Worse is possible: the global, ecological left that wants to defend democracy and human rights and takes out its magnifying glass to see how flawless the President is. He is not? We support the coup. We want dialogue, event with right-wing forces.


In both cases it does not help to have any inside knowledge of the country in question. Positions are based on principles and values. You cannot discuss them.


This is the situation we are now faced with in Bolivia. Anti-imperialists do not care about the internal conflicts. The ecological left refuses to condemn the coup and prefers to talk with the extreme right. The President, who gave the country almost fourteen years of stability, growth and social progress, lives in exile in Mexico.

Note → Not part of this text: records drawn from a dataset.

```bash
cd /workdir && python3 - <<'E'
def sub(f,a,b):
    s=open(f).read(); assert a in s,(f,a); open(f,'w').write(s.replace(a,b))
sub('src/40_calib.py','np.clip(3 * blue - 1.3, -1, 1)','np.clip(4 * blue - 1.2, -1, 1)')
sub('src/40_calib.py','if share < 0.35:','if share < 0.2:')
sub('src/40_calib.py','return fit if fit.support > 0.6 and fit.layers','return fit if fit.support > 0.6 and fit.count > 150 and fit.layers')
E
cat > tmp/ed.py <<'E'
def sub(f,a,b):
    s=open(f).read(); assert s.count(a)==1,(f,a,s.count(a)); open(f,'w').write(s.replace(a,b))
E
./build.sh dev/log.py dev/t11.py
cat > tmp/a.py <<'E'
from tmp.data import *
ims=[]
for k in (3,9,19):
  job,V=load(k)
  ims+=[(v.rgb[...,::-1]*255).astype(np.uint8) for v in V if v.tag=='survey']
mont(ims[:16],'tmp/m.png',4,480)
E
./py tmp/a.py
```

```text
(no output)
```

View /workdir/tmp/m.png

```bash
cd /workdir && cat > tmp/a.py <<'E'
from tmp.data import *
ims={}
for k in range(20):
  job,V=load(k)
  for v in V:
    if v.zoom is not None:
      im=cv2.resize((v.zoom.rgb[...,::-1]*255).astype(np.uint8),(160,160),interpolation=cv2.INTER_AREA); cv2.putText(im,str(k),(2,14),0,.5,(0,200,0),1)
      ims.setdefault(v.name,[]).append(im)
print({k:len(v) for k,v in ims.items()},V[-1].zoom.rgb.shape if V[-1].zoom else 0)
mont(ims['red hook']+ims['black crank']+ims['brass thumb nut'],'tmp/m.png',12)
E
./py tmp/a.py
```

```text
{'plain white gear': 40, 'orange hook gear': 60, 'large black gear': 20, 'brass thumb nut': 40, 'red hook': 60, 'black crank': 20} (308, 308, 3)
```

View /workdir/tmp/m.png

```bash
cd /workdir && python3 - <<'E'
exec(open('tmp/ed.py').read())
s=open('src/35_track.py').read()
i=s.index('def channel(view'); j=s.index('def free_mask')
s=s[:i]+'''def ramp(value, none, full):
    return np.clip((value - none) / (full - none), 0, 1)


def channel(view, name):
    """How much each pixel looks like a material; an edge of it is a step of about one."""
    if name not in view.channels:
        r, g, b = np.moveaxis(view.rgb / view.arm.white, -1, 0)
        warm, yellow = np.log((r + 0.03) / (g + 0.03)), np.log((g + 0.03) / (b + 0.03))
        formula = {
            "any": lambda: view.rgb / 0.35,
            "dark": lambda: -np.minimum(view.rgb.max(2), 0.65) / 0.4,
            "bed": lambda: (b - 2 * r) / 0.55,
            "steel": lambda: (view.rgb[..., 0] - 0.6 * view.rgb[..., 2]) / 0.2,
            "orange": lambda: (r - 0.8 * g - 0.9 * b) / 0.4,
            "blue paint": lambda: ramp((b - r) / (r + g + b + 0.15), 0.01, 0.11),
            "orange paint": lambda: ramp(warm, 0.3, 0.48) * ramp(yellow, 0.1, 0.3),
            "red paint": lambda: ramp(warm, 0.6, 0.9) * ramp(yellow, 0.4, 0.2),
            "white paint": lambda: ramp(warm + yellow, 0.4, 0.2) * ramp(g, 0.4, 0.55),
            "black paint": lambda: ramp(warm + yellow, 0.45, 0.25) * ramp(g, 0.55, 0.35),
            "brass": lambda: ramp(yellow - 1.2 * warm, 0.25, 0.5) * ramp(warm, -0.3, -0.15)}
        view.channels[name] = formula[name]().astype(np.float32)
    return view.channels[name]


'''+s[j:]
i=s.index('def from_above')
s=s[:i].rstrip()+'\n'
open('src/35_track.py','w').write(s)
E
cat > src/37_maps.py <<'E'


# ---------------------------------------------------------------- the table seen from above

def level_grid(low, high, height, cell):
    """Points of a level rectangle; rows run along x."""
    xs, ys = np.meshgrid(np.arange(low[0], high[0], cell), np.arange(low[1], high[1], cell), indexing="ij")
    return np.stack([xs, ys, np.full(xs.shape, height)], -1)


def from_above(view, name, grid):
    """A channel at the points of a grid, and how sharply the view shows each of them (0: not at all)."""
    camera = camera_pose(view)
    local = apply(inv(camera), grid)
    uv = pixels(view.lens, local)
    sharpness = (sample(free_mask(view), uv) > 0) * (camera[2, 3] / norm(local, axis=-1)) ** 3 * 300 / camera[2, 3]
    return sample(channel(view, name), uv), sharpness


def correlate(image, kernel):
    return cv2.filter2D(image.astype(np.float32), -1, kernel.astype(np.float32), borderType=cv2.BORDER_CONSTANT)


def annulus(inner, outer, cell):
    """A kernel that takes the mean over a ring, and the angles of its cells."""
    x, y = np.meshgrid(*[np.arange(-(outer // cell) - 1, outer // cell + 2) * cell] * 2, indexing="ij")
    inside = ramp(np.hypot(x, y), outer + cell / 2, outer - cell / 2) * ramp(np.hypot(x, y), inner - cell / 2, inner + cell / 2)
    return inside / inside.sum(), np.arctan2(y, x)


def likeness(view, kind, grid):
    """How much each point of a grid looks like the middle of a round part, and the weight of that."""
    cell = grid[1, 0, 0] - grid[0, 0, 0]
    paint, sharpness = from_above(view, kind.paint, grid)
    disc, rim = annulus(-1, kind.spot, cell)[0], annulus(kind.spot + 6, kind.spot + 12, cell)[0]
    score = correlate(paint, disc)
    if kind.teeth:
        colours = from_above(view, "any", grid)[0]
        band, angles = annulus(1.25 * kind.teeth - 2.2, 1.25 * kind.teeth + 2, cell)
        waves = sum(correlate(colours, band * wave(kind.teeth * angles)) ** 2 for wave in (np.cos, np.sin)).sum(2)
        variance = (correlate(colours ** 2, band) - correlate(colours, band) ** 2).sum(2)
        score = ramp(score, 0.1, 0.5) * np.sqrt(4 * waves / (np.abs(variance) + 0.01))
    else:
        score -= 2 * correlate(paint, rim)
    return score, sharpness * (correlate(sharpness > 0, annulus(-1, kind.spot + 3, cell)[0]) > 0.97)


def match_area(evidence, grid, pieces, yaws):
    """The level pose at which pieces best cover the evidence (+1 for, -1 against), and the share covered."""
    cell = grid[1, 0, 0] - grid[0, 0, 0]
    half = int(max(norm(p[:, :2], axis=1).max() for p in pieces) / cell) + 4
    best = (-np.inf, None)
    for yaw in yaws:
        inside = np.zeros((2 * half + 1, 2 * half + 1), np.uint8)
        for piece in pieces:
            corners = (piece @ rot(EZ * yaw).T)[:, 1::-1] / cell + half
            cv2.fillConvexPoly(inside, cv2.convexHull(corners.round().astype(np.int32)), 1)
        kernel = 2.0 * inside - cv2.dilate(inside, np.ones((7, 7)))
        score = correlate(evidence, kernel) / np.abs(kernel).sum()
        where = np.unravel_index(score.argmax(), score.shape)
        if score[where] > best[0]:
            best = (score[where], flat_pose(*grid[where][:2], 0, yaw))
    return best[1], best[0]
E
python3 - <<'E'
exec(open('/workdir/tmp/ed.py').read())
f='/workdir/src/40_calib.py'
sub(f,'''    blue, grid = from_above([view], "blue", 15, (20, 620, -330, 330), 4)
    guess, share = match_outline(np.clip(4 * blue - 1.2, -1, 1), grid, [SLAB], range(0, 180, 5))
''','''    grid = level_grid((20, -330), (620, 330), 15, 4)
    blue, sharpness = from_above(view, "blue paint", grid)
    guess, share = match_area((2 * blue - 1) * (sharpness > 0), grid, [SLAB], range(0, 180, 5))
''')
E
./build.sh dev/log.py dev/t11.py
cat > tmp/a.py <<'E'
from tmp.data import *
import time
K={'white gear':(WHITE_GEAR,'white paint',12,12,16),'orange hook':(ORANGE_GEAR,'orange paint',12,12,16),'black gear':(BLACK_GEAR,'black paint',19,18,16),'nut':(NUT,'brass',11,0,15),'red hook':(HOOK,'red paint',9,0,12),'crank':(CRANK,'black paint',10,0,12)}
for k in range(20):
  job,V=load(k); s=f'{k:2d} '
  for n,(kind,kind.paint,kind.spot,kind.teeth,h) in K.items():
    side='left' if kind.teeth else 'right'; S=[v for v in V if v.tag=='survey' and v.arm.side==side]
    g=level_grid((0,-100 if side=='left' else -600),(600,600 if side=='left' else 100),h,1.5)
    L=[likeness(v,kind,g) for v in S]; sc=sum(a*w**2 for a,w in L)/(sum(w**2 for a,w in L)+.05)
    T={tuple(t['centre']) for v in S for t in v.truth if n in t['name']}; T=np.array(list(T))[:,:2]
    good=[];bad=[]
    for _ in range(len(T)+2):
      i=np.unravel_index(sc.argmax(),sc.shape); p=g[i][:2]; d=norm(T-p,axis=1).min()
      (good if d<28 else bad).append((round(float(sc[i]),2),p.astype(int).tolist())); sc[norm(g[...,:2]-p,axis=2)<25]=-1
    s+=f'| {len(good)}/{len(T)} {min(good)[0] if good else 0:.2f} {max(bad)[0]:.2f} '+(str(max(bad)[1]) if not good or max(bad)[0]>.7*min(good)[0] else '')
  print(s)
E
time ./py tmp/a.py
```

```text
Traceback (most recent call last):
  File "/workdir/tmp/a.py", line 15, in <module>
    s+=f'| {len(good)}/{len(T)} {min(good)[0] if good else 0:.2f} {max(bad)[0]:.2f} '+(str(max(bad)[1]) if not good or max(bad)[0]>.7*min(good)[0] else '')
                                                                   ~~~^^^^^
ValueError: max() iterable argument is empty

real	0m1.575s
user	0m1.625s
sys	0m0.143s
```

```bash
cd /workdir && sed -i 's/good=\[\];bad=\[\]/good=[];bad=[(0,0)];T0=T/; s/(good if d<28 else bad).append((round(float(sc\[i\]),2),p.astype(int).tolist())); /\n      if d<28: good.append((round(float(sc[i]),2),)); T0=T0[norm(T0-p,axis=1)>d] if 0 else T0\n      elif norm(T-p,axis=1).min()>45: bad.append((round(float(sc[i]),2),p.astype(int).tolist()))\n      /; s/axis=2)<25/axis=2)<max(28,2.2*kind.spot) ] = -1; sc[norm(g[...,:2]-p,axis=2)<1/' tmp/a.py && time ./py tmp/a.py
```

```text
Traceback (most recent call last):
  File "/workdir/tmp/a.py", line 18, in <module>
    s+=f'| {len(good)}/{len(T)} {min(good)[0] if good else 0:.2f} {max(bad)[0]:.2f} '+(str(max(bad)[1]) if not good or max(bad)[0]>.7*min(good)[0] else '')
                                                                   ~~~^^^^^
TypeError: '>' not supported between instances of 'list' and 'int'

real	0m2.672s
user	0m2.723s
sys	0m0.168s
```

It goes without saying that the US surely played a role in the coup against President Morales. We do not need Chomsky to tell us this truth. But without knowing what happens inside the country and how this coup was made possible, one cannot know whether to support Morales or not.


In what follows, I will briefly explain the positions of what I call the ‘ecological left’ and try to explain them, hoping most of the facts are known by interested readers.


How left is the left?


The violence in Bolivia started immediately after the publication of the official election results. They indicated a 47 % victory for Evo Morales, more than 10 % more than his unfortunate competitor, Carlos Mesa. As had been announced by the right even before the elections, these results were rejected. President Morales asked the Organisation of American States for an audit and declared he could accept a second round. Its first results were positive for the Bolivian President. However, the chairman of the organisation suddenly changed the message and the report spoke of ‘many irregularities’. It asked for new elections. President Morales accepted.


However, the opposition did not want a second round, nor new elections. Even if ‘irregularities’ are not the same as ‘fraud’ and there is, till now, no evidence of any fraud. Moreover, Morales did win at any rate with something between 45 and 47 %, the only conflict is over the 10 % more than the next candidate which is decisive for a second round.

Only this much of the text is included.